Abstract: Axons from the nucleus magnocellularis (NM) and their targets in nucleus laminaris (NL) form the circuit responsible for encoding interaural time differences (ITDs). In barn owls, NL receives bilateral inputs from NM such that axons from the ipsilateral NM enter NL dorsally, while contralateral axons enter from the ventral side. These afferents and their synapses on NL neurons generate a tone-induced local field potential, or neurophonic, that varies systematically with position in NL. From dorsal to ventral within the nucleus, the best interaural time difference (ITD) of the neurophonic shifts from contralateral space to best ITDs around 0 µs. Earlier recordings suggested that in NL, iso-delay contours ran parallel to the dorsal and ventral borders of NL (Sullivan WE, Konishi M. Proc Natl Acad Sci U S A 83:8400–8404, 1986). This axis is orthogonal to that seen in chicken NL, where a single map of ITD runs from around 0 µs ITD medially to contralateral space laterally (Koppl C, Carr CE. Biol Cyber 98:541–559, 2008). Yet the trajectories of the NM axons are similar in owl and chicken (Seidl AH, Rubel EW, Harris DM, J Neurosci 30:70–80, 2010). We therefore used clicks to measure conduction time in NL and made lesions to mark the 0 µs iso-delay contour in multiple penetrations along an isofrequency slab. Iso-delay contours were not parallel to the dorsal and ventral borders of NL; instead the 0 µs iso-delay contour shifted systematically from a dorsal position in medial NL to a ventral position in lateral NL. Could different conduction delays account for the mediolateral shift in the representation of 0 µs ITD? We measured conduction delays using the neurophonic potential and developed a simple linear model of the delay-line conduction velocity. We then raised young owls with time-delaying earplugs in one ear (Gold JI, Knudsen EI, J Neurophysiol 82:2197–2209, 1999) to examine map plasticity.

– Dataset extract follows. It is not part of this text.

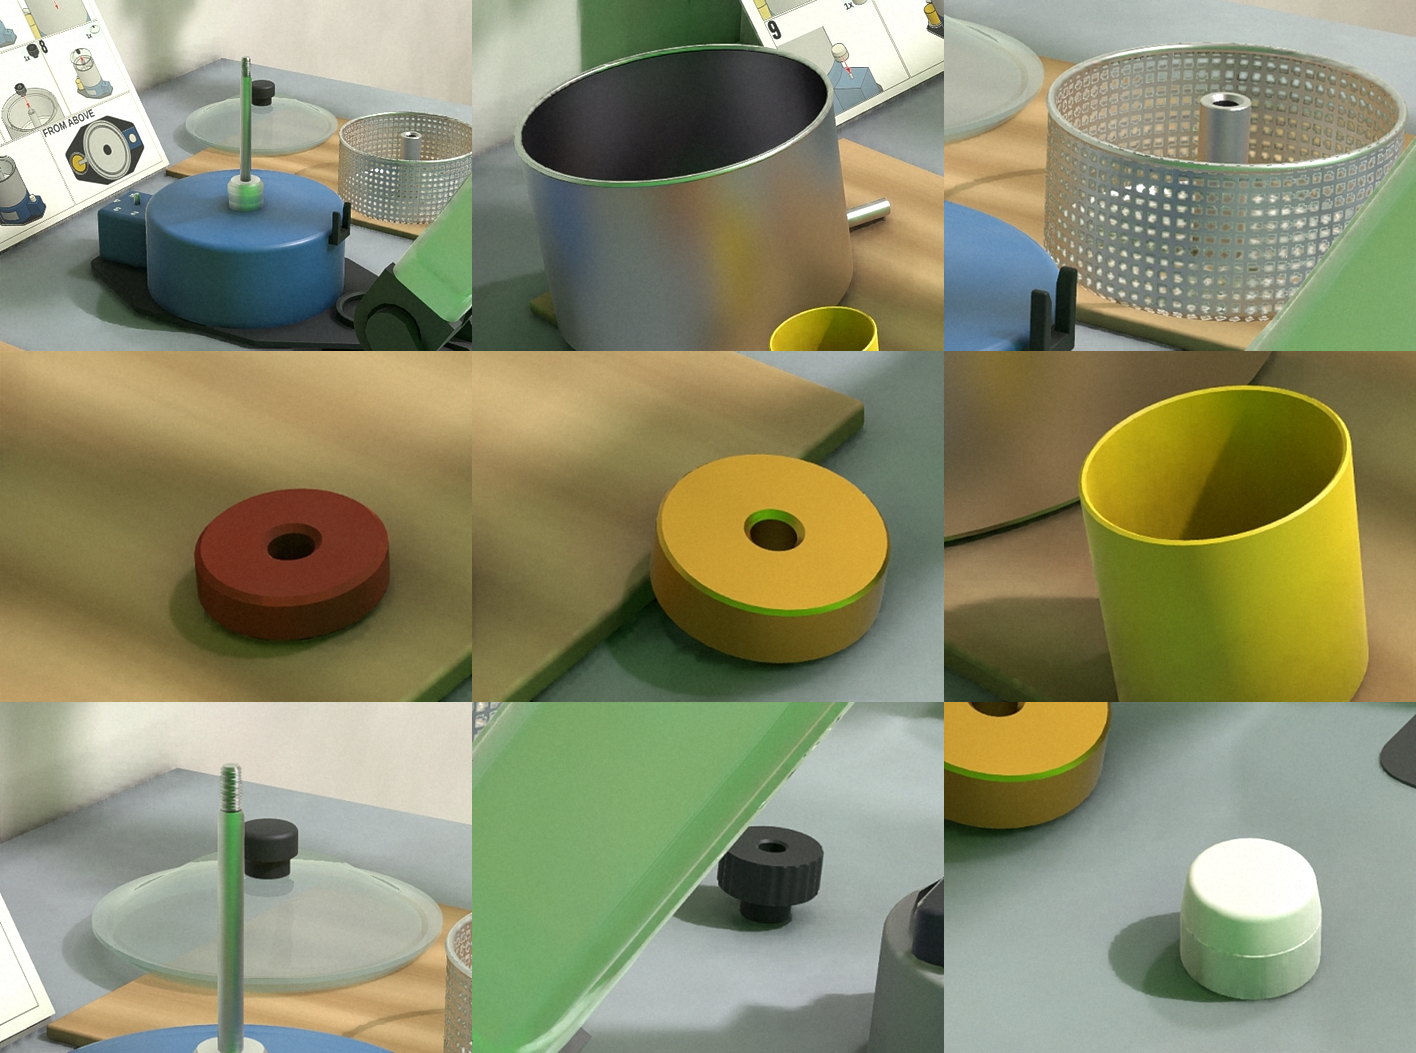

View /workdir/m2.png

Evolutionary Conservation of Kv3.1 in the Barn Owl Tyto alba

Abstract: For prey capture in the dark, the barn owl Tyto alba has evolved into an auditory specialist with an exquisite capability of sound localization. Adaptations include asymmetrical ears, enlarged auditory processing centers, the utilization of minute interaural time differences, and phase locking along the entire hearing range up to 10 kHz. Adaptations on the molecular level have not yet been investigated. Here, we tested the hypothesis that divergence in the amino acid sequence of the voltage-gated K(+) channel Kv3.1 contributes to the accuracy and high firing rates of auditory neurons in the barn owl. We therefore cloned both splice variants of Kcnc1, the gene encoding Kv3.1. Both splice variants, Kcnc1a and Kcnc1b, encode amino acids identical to those of the chicken, an auditory generalist. Expression analyses confirmed neural-restricted expression of the channel. In summary, our data reveal strong evolutionary conservation of Kcnc1 in the barn owl and point to other genes involved in auditory specializations of this animal. The data also demonstrate the feasibility to address neuroethological questions in organisms with no reference genome by molecular approaches. This will open new avenues for neuroethologists working in these organisms.